It depends on your preferred kind of poison, generally. Though professional level editing of your BTLs may be preferred, or not, depending on your market. I'm not sure that the chips really have security to prevent them being used hot.
There are probably two layers of strength-filtering in play for normal Sim; one at the production level, where the tracks are filtered prior to being sent out to the chip burning plant, and another at the sim module. That second limiter is more like a volume control than a real filter on the strength.
I assume that Sim formats apportion their range sensibly to provide maximum clarity within the legal strength boundaries, so the biggest impact of the pre-burning filter is to avoid a relatively strong sense track muting the other tracks because the highest strength in the recording is restricted to mapping to a certain value. One could argue that the formats may include the capacity to define the strength range of the data stored to allow additional resolution on the strength. I say that it's easier to specify the format to prevent the distinction between the levels represented by adjacent strength values being easily perceptible. Compare to the colour capacity of computer screens.
The chips themselves, being mass-produced in huge quantities, won't include a filter for reasons of production cost. The chips are just data storage. All chips can potentially carry BTL recordings because Sim is digitised, it's simply a matter of the how you map the range of values available.
Actually, I'm pretty sure that the existence of BTL recordings is purely to cater to the specialist markets that arise from the facets of sensory induction at the stronger levels; the rest is pretty much just increasing the gain in any logical format. By that I mean that the increased induction strength preferences different patterns of fluctuations in the strength of the recording. Normal sim fed into hot sim without proper filtering feels permanently cranked up, leading to rapid normalisation and losing the BTL edge without mitigating the risks.
I expect specialist filters and electronics would be available to do a reasonable job of modifying any normal Sim chip to operate reasonably at BTL strength on the fly, though nothing in 2070 can truly match a sentient artist at the production controls.
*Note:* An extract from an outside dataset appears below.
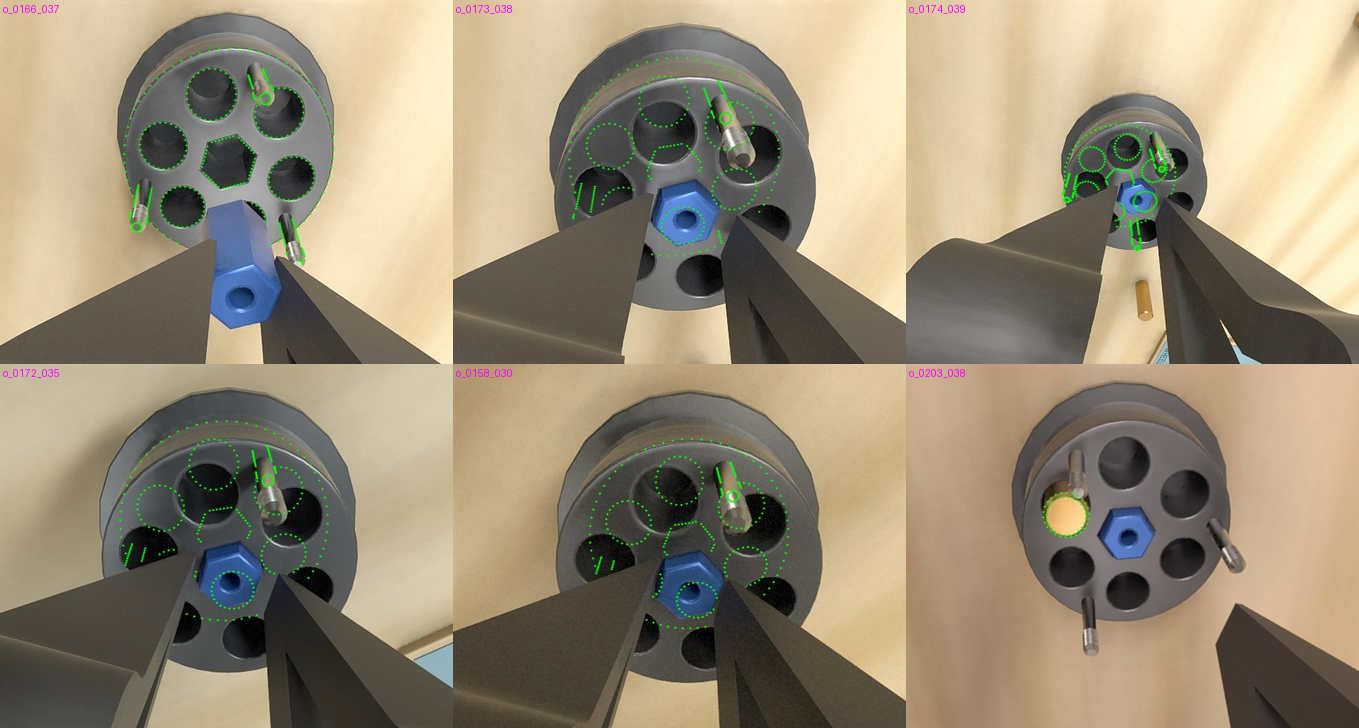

The only weakness in my reasoning is that the game wasn't originally created in the era of widespread digital video. It may be a core assumption that sim formats operate in a manner similar to magnetic tape storage, which is analogue and doesn't have a restricted range of values. In which case, screw all my logic based on digital formats. This interpretation allows some facets of the setting actually make sense, but it's discordant for me to accept such things when I know how things would work in a sensible world.
QUOTE (Sir_Psycho @ Jul 11 2008, 03:49 AM)

Can you imagine what it would be like if Simchips came with BTL Potential hidden away underneath the peak limiters? It would be a scandal. It would be just like when they found out that Grand Theft Auto: San Andreas had a sex mini-game that was disabled, but still within the code.
Most reasonable people blame the content and the producer, not the carrier. Boxes can contain drugs, but people don't demand anti-drug devices installed in them as a matter of course. Those who are not reasonable have far better things to cry foul of than the fact that chips can potentially contain BTL recordings, like the fact that they can still contain child porn, rape movies, snuff, extreme BDSM, and other such things.
Now, you could try to claim that Sim chips obey different popular understandings of culpability to video tapes, DVDs, and boxes or plastic bags (hey, FASA made the BTL = drugs claim, not I).
In short:
If your Sim is digitised the only thing separating BTL from normal sim is the strength mappings performed at the user end. If your Sim is analogue then the chips can still contain BTL content because it's still a fact that adding in the filters to every chip is an unnecessary expense when your end-users have filters in their sim-modules anyway. People will treat Sim chips like video tapes and DVDs because it's just a media carrier, the potential to contain BTL doesn't matter to most because making a chip containing BTL is a choice of the producer, who is much more culpable in the public eye.
BTLs mostly require specialist editing to be good, but just cranking the strength up on the recording might suffice if you don't want to make something that'll sell well to the hardcore BTL fans.